Groupon started out by manually creating PDF documents for those customers that bought discount vouchers as their MVP. They had a vision and knew that early adopters knew the value they were getting.

This empathy early adopters have is driven out of a 2 way exchange. By understanding the psyche of early adopters you can make best use of this exchange.

We are dying from overthinking. We are slowly killing ourselves by thinking about everything. Think. Think. Think. You can never trust the human mind anyway. It’s a death trap.” — Anthony Hopkins

In the pursuit of adopting lean start-up approaches there are many traps and false wins that can fool you into declaring success. In the early era of the .com boom there was a railroad mentality of “Build it and they will come”. This hype led to many unusual and poor business decisions and as humans we are not immune to this but we can interrupt it. False flags of success such as number of hits on a website or the time spent using a product. Both are typically not qualified and for different reasons. You should check that measures how have are critical to success, actionable and sustainable. The only way to understand this is by checking back with your customer value and business value. You may also attribute growth in use to something you have not factored (a false hypothesis) and only true independent A/B testing will be able to root this out.

A trap large organisations often fall into is over architecting their solution. I myself saw this with a previous employer, that was reluctant to release anything that was not perfect on a range of measures. While for many organisations now, data security is not optional, many other architectural elements can be with early adopters. They may not expect resilience or reliability if they know they are in the early adopter group or even a slick UI.
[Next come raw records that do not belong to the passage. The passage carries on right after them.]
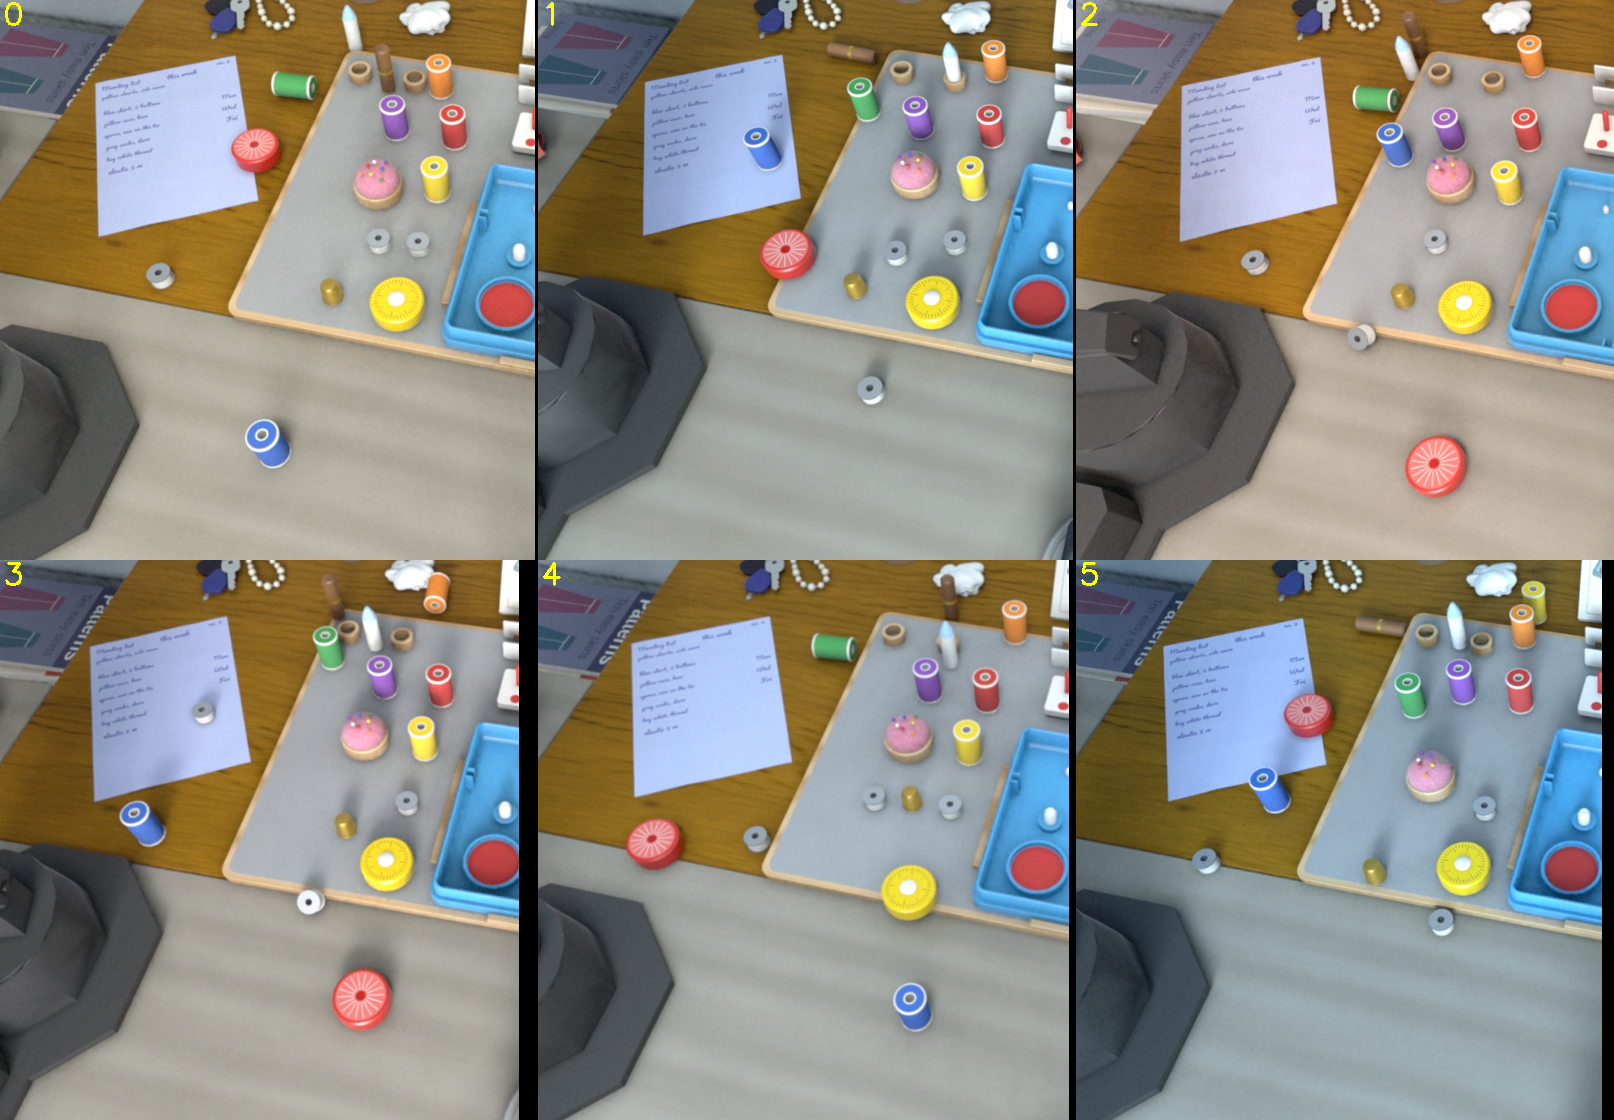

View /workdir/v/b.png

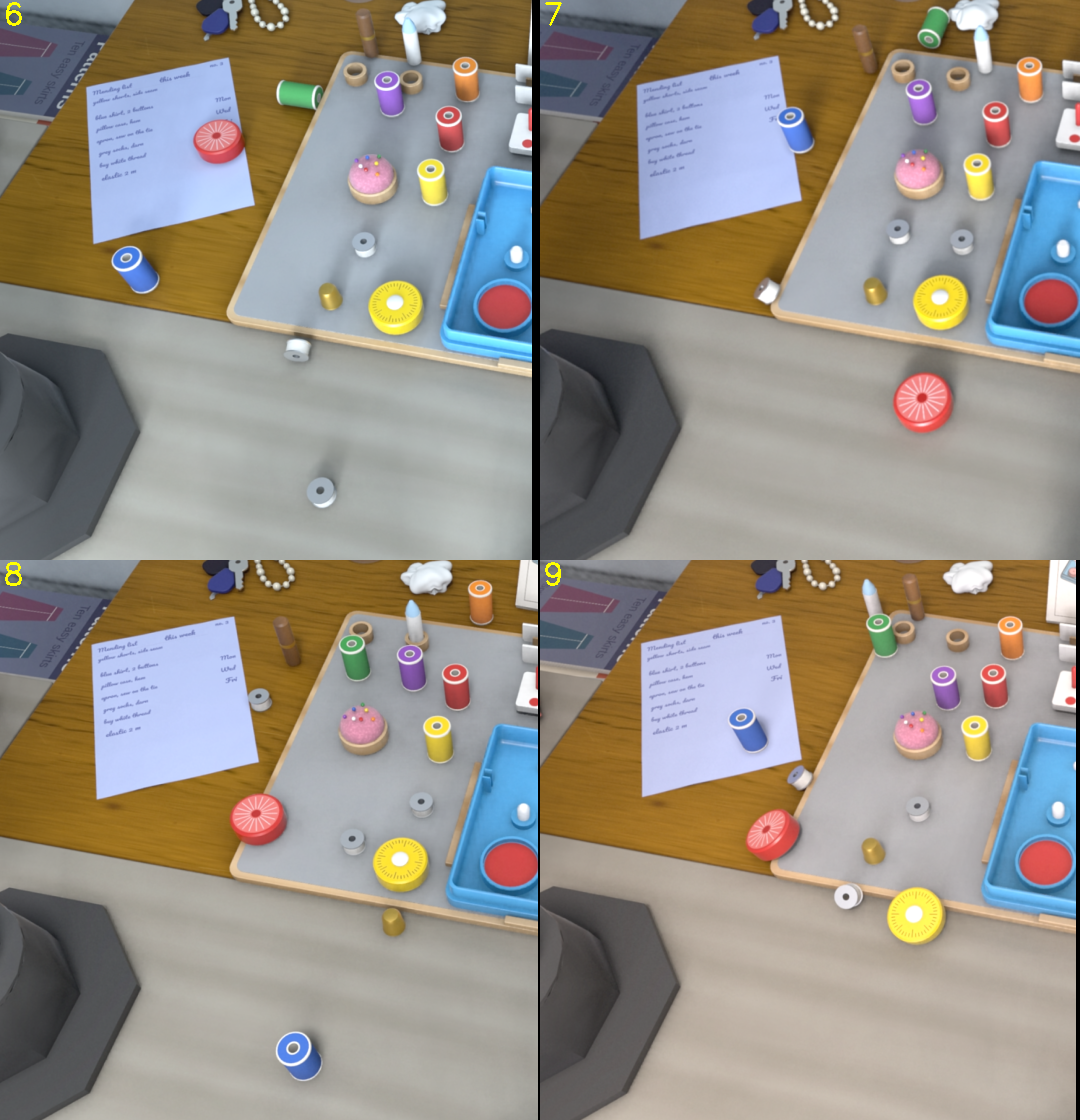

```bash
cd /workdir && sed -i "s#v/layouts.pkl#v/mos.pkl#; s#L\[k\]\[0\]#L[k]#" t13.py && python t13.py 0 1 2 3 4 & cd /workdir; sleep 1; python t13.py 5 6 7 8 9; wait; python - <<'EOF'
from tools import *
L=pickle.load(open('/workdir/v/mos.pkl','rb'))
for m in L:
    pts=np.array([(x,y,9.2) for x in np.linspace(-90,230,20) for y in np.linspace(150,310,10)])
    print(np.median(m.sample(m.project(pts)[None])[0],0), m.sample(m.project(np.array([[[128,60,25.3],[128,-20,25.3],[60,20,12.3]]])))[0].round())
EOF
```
Often an organisation will look to what they know already; Be that using existing procurement channels, systems they already have or people and teams already in place. This is an institutionalised form of resistance that both gives comfort to decision makers and the system itself. This results in constrained thinking, poor quality uncompetitive solutions and sustains the existing system that further holds back the company or organisation. Accountants have a good way of dealing with this by not considering sunken costs in making financial decisions. You should adopt Innovation Accounting’ within your team to really understand what innovation is driving and what existing systems are constraining. By turning an existing system into an innovation cost you can move forward in your lean start-up adoption

Becoming too reliant on early adopters can, itself, be a trap. For the same reasons that early adopter groups are valuable, they also can lead to a false sense of security in the value your product gives and the quality that can be accepted. You should learn to recognise as your product matures and changes not to be too reliant on this group and simultaneously recognise the value they offer.

“The only way to win is to learn faster than anyone else.” — Eric Reis, author, The lean start-up

In this article I have drawn out key learnings from Lean, Agile and start-up that can be applied. Not all of these are easy to adopt and embed. Organisations are systems, they have resilience that resists change. This is how they have survived and is the same reason they may fail; failing to adopt to changing customer needs and different customer groups; by treating every failure as a reprimand and not using these failures as true lessons to learn from; making expensive long lasting investments with no way to validate early on that these are built on the right assumptions. Tools such as innovation accounting and 5 Whys re useful in progressing forwards.

By building on these and principles from lean, agile and the ones you set out for your organisation, the work you do in an organisation can successful turn nudge and, in turn, direct the systems towards greater agility.